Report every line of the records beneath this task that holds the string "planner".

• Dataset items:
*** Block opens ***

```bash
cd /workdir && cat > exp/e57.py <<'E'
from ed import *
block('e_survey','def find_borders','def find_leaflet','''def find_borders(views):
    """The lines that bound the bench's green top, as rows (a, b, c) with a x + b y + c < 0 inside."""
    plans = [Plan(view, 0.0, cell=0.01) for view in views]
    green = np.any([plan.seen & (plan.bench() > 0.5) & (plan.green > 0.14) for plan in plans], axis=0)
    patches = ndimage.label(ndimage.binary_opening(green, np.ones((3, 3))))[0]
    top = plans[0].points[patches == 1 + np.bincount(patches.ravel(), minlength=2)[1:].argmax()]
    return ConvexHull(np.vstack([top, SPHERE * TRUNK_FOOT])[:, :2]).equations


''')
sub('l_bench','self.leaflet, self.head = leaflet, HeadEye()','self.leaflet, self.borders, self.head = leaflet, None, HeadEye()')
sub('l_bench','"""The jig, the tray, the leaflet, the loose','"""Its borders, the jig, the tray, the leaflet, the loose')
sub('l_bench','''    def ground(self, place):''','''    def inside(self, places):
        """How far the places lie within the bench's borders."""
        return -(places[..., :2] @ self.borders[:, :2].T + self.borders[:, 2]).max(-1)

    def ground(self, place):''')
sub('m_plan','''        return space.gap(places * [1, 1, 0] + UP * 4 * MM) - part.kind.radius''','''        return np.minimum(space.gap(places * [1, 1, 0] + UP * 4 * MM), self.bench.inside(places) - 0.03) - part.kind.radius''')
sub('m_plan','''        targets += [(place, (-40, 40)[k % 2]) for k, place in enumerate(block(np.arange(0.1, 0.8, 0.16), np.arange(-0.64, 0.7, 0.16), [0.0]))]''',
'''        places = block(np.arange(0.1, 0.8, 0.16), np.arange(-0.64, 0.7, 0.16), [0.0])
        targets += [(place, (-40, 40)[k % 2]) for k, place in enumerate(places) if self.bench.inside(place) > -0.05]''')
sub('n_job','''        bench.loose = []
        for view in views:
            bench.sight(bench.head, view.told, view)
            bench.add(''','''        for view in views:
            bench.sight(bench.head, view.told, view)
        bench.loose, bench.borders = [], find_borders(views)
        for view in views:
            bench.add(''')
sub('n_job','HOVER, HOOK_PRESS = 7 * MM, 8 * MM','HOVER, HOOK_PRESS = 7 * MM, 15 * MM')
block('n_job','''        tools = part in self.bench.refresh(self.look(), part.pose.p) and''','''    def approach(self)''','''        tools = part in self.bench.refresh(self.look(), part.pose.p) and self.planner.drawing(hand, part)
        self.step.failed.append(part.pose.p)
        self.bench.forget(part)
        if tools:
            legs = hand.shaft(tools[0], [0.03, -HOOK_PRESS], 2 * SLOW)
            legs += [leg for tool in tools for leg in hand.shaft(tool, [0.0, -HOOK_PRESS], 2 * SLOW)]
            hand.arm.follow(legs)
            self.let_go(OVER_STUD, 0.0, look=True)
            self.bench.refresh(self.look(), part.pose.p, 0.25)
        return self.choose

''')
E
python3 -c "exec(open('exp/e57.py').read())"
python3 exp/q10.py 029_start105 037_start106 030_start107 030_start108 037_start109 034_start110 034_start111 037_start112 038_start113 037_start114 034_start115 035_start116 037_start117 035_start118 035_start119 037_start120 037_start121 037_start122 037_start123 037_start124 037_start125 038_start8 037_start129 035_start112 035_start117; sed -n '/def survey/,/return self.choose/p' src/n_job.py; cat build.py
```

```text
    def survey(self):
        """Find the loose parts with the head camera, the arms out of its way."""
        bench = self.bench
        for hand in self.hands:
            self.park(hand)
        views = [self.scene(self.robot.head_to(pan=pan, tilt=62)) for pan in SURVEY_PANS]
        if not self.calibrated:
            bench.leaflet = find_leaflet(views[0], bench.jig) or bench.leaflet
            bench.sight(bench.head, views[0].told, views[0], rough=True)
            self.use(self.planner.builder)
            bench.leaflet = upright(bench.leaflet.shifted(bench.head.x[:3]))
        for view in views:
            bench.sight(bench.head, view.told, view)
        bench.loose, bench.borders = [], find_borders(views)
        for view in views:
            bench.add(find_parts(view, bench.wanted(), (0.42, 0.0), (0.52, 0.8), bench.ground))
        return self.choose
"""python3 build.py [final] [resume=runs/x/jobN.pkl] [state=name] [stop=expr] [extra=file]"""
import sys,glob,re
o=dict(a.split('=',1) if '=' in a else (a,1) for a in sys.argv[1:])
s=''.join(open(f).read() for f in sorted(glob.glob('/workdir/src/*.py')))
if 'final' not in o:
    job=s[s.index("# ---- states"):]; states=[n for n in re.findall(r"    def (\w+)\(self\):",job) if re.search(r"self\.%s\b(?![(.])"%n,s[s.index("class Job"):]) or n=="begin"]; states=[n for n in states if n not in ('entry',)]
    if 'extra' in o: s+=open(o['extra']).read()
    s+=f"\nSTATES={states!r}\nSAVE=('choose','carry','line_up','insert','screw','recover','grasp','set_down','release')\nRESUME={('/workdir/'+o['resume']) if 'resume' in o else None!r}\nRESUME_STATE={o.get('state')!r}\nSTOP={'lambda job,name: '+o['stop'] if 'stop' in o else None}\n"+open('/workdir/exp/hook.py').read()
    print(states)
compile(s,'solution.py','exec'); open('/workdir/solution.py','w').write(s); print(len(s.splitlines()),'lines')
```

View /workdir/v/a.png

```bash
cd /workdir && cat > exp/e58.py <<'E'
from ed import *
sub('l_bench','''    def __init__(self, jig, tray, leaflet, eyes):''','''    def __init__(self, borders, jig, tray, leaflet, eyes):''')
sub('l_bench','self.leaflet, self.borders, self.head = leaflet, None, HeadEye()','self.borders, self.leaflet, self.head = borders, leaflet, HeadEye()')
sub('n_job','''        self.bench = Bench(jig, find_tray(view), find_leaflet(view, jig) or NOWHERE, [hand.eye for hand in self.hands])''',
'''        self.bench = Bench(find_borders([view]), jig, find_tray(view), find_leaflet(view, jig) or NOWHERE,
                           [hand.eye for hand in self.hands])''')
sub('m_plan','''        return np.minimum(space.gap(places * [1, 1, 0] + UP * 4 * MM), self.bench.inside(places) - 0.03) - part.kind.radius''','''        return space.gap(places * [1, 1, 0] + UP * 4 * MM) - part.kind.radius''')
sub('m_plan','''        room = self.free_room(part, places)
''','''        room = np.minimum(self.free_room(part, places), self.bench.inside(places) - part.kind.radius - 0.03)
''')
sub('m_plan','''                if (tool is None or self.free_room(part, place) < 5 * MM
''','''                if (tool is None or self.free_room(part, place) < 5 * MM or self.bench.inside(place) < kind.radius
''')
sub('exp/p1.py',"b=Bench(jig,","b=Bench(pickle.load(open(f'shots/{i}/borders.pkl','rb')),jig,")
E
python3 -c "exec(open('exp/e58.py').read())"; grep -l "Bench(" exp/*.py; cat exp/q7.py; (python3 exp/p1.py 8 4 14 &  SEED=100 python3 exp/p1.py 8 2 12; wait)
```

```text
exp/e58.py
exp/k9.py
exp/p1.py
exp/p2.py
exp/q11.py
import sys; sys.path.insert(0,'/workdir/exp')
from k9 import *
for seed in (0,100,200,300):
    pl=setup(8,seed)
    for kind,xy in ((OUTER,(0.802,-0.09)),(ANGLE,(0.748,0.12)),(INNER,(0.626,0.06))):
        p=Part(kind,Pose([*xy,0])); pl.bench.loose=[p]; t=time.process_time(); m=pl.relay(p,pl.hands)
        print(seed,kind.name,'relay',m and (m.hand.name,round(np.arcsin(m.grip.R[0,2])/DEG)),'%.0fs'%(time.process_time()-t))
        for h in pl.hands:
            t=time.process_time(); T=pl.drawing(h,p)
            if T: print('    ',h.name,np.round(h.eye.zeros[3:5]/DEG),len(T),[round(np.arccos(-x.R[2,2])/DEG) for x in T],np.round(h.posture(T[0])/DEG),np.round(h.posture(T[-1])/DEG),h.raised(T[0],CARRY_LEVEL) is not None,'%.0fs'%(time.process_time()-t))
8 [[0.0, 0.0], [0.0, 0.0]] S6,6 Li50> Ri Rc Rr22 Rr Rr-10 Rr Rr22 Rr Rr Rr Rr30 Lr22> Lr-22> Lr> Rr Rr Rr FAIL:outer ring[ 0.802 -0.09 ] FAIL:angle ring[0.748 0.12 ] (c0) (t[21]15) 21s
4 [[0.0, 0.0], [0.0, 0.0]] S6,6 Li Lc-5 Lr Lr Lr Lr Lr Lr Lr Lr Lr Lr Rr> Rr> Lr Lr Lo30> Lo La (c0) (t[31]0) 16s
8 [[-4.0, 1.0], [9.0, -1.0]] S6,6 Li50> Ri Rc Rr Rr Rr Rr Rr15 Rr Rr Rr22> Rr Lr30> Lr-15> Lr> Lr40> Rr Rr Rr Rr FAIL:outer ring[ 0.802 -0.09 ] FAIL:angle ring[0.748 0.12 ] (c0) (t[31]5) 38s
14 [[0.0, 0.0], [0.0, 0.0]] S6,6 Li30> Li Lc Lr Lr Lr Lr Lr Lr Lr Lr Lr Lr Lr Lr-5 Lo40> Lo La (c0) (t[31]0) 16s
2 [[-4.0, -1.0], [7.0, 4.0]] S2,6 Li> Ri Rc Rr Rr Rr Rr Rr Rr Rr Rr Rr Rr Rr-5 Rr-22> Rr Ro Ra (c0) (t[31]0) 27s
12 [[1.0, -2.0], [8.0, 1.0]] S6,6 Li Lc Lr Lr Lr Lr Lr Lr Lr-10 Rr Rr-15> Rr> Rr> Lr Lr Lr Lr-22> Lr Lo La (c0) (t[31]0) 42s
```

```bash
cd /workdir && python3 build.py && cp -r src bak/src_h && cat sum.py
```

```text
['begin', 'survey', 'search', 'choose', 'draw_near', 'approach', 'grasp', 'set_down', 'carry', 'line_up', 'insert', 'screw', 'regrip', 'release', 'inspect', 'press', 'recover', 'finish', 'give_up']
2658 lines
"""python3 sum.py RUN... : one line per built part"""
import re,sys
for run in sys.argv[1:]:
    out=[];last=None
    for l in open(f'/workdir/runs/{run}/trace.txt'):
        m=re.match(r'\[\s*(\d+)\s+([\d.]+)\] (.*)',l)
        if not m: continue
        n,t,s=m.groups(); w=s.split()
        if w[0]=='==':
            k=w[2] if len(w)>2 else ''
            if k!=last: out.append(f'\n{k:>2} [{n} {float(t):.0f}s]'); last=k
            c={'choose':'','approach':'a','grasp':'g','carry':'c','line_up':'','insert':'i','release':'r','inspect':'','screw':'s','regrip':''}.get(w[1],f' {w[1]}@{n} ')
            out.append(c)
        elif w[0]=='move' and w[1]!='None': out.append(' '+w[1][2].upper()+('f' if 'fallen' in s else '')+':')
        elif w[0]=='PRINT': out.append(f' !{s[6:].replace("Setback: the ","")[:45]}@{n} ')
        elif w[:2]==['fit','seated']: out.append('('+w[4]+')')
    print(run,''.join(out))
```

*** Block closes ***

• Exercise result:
block('n_job','''        tools = part in self.bench.refresh(self.look(), part.pose.p) and''','''    def approach(self)''','''        tools = part in self.bench.refresh(self.look(), part.pose.p) and self.planner.drawing(hand, part)
            self.use(self.planner.builder)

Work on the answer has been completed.